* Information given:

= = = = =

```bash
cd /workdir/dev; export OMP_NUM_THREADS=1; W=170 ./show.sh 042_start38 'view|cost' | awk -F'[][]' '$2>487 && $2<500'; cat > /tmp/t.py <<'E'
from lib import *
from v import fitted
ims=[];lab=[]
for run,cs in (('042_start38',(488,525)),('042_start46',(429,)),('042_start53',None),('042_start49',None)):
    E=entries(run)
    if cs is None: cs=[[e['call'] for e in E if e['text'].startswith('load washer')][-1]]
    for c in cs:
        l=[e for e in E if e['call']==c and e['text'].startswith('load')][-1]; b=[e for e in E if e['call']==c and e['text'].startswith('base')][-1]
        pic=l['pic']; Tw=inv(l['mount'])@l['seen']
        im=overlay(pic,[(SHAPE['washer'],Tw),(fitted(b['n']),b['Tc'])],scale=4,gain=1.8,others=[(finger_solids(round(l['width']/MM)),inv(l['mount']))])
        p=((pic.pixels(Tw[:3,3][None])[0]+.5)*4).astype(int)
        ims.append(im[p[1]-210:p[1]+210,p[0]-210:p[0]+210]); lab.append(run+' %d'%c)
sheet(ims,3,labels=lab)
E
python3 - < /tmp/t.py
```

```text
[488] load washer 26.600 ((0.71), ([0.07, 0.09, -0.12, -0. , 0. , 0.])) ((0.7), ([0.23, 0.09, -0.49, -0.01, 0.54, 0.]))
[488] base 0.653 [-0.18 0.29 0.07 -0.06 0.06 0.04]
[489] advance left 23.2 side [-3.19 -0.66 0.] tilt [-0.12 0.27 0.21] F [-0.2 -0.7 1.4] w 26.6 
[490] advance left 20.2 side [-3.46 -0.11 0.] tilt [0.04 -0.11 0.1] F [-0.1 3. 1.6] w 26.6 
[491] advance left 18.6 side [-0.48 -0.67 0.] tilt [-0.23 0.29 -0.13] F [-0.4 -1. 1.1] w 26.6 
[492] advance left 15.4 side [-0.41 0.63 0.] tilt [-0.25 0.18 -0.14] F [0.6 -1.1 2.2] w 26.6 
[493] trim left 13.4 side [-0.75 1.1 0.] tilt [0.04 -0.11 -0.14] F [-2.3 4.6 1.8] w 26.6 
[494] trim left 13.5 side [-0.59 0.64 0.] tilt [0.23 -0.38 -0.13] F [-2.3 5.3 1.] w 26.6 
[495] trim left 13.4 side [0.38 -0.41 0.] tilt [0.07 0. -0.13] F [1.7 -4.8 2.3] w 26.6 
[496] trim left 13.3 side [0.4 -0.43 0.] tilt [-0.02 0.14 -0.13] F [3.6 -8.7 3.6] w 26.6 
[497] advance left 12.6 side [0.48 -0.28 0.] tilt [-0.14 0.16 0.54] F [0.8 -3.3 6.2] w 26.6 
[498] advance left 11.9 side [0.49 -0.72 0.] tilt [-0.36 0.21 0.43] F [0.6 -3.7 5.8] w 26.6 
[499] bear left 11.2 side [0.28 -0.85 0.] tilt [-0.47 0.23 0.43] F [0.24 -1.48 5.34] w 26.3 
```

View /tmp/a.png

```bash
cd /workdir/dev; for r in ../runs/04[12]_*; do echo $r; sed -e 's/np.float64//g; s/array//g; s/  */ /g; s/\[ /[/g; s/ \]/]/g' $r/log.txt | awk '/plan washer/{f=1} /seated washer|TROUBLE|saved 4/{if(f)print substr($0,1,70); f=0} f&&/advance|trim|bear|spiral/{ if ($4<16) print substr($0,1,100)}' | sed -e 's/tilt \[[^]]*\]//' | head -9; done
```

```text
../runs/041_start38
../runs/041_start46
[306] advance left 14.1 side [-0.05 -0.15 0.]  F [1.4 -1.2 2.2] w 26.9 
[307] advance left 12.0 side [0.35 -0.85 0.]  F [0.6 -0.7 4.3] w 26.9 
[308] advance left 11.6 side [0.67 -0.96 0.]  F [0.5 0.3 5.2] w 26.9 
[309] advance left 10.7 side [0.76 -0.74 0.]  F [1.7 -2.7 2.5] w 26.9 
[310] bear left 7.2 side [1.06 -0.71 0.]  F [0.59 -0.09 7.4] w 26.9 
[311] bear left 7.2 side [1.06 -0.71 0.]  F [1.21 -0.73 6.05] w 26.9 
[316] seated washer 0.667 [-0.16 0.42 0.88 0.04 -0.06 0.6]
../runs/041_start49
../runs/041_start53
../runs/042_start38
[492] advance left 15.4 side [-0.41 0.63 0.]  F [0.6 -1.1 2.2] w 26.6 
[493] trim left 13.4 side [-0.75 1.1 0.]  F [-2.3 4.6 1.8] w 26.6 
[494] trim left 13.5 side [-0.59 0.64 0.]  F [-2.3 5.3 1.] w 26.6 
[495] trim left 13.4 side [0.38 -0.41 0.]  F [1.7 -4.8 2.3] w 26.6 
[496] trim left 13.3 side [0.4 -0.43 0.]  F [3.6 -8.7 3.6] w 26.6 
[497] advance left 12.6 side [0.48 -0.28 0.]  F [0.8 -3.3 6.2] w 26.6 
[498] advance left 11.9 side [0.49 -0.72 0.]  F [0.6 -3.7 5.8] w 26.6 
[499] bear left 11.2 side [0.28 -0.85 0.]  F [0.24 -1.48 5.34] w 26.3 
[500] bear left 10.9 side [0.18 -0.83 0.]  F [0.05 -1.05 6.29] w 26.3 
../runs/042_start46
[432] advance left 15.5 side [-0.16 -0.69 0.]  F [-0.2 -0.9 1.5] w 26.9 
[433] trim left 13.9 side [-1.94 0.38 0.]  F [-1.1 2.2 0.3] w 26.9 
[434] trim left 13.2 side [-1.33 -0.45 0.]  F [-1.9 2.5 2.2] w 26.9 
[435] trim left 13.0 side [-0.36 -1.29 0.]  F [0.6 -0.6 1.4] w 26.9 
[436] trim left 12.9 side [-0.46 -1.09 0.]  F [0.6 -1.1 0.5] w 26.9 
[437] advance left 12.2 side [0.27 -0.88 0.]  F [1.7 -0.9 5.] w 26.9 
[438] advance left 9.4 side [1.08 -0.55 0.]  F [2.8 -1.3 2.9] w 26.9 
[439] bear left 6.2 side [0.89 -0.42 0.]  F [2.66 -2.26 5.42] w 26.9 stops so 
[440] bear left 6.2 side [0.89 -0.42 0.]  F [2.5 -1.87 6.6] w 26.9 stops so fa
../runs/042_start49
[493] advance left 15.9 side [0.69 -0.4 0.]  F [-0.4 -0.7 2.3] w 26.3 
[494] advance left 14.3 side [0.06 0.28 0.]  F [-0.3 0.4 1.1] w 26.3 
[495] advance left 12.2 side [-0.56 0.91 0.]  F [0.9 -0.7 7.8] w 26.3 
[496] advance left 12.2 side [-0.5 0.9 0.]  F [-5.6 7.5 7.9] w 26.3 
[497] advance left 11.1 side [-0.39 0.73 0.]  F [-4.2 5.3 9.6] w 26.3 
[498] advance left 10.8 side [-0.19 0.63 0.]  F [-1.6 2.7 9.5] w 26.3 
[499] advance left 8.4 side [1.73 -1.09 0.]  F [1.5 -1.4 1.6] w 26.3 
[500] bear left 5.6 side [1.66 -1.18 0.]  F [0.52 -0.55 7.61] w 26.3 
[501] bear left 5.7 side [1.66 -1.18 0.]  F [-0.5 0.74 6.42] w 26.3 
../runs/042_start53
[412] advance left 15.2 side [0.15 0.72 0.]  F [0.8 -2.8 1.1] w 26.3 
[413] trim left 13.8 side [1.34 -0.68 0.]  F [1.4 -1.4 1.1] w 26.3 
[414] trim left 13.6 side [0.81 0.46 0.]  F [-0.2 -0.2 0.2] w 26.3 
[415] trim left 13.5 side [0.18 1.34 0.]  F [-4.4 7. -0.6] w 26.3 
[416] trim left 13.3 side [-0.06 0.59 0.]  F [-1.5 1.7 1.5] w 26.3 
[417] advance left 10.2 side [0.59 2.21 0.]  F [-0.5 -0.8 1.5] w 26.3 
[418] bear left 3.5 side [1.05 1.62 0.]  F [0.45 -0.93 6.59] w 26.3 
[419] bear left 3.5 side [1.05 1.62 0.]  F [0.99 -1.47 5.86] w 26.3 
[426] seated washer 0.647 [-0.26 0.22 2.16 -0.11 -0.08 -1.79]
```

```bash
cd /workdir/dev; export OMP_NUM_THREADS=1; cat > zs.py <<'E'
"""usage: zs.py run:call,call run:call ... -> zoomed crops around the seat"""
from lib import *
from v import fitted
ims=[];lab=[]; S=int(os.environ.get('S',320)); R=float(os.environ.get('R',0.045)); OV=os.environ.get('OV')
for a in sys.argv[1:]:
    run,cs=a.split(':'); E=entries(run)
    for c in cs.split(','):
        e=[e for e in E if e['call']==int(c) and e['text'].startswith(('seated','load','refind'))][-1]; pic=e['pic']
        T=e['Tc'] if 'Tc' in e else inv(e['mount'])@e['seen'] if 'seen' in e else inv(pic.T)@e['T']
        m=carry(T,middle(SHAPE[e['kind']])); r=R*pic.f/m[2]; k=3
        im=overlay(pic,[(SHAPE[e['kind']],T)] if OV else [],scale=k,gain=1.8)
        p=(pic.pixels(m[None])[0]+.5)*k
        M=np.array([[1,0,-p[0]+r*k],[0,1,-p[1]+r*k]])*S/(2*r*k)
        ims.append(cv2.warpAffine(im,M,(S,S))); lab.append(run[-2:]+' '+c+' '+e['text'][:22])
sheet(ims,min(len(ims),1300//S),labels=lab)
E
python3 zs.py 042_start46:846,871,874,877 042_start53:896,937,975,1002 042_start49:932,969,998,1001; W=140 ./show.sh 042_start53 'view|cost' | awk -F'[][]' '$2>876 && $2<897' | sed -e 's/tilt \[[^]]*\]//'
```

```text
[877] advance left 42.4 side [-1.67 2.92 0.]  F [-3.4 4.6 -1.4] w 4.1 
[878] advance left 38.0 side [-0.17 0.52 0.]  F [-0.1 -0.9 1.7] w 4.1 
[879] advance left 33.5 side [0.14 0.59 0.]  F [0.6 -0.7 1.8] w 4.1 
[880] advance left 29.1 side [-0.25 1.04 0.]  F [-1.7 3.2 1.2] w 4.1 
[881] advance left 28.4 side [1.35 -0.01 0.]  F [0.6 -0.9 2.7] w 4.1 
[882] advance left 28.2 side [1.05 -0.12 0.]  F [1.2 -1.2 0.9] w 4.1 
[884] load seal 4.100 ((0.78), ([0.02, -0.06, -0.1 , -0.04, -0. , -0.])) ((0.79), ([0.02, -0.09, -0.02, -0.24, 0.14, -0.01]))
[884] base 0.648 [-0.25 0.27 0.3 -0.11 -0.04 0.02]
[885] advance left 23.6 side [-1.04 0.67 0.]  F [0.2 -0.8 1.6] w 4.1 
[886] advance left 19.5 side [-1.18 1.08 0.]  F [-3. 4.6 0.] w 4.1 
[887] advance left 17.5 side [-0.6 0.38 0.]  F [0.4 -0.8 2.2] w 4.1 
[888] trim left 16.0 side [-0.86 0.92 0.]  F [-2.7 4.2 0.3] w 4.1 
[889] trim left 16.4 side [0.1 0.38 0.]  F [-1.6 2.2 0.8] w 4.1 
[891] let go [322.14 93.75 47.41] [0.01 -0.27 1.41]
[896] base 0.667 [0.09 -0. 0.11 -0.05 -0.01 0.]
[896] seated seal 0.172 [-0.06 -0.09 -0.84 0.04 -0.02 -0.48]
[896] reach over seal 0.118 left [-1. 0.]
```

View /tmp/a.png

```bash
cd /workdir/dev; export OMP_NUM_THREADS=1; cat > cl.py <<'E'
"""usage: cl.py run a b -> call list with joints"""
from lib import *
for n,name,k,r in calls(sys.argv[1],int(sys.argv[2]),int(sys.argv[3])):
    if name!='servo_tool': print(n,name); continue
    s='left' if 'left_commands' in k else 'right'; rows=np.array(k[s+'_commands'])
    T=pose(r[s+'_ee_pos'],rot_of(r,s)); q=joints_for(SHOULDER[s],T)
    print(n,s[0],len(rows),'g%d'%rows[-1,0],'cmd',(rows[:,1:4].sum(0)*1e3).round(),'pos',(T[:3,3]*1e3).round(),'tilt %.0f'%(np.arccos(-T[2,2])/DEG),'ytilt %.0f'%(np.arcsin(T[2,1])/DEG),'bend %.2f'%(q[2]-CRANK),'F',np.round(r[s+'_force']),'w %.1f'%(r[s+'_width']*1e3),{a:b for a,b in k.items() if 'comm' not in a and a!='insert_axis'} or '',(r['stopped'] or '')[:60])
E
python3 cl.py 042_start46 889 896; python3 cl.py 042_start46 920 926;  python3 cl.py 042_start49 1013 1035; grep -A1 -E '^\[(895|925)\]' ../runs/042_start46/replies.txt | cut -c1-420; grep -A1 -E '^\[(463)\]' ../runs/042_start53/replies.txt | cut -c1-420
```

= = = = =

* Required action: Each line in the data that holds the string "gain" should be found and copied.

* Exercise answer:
        im=overlay(pic,[(SHAPE['washer'],Tw),(fitted(b['n']),b['Tc'])],scale=4,gain=1.8,others=[(finger_solids(round(l['width']/MM)),inv(l['mount']))])
        im=overlay(pic,[(SHAPE[e['kind']],T)] if OV else [],scale=k,gain=1.8)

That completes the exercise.